Note: [1] payment frequency abbreviations: M - monthly, Qtly - quarterly, SA - semi-annually, @Mty - at maturity date; [2] proceeds and volumes for the USD-denominated bonds are calculated based on the previous day's exchange rate 42.39/USD, 49.53/EUR; [3] yields on coupon-bearing bonds are effective yields to maturity. Sources: Ministry of Finance of Ukraine, Bloomberg, ICU.
At the same time, longer bonds received considerable oversubscription and saw yields decrease. The 1.5-year paper received almost UAH11bn in demand, i.e., 3.6x oversubscription, and the new three-year note – 6.5x.

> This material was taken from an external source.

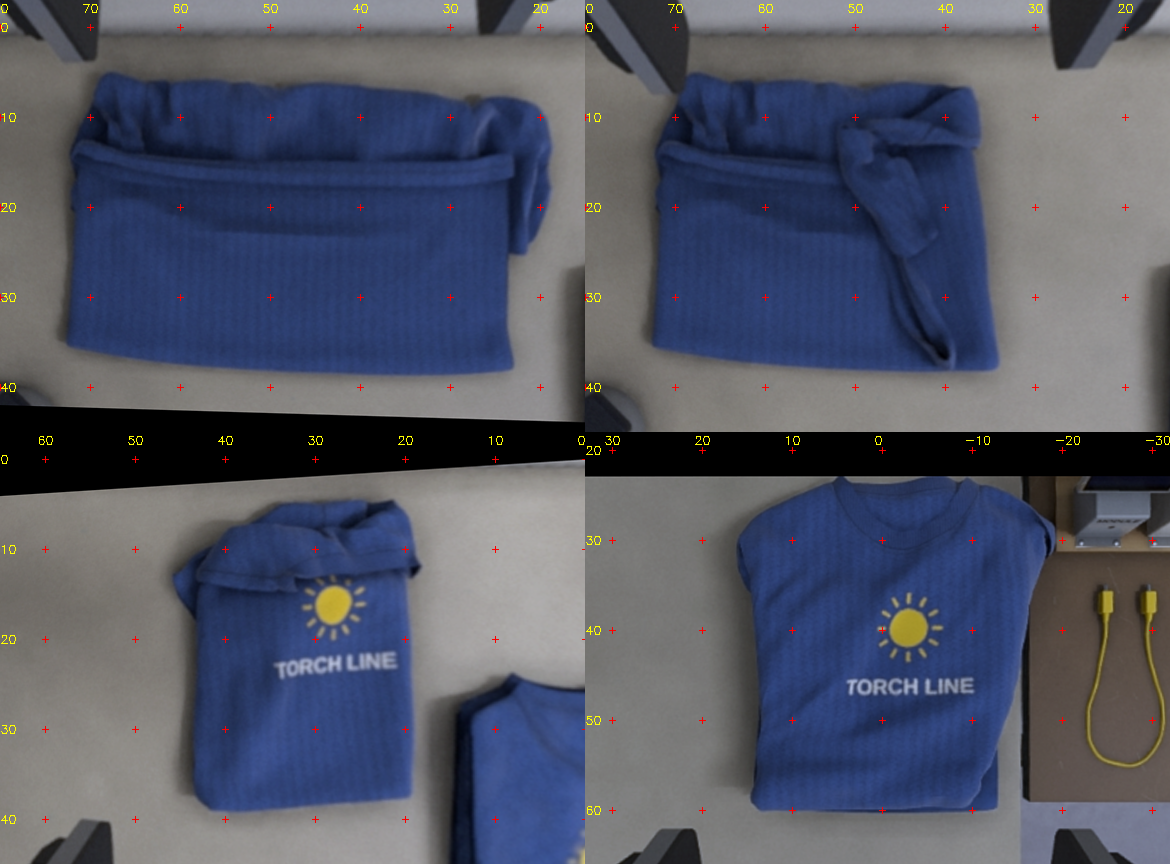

Yields on bids for the purchase of 18-month bills ranged from 16.94% to 17.1%, and the offered volume was exhausted at 17.05%. The MoF set the cut-off rate at this level and the weighted average rate was 17.04%.
Bids for the new three-year note were all at rates lower than for bonds maturing in November 2028, which were sold until last week. The maximum bid rate was 17.7% (10bp lower), and the minimum was 17.44%, which was 16bp lower than it has been for such securities for almost a year.
Since the offer volume was only UAH2bn, the Ministry rejected most of demand. The cut-off rate was set at 17.49%, or 21bp lower than last week, and the MoF set the weighted average rate at 17.48%, which was 32bp lower than the coupon rate for government bonds maturing in November 2028.
The MoF encouraged bidders to increase competition, especially for new securities, as expectations that the NBU will indeed lower the discount rate at the end of January are growing. At the same time, auction participants were very restrained in their attitude towards competition and allowed the Ministry of Finance to reduce the coupon rate by only 32bp.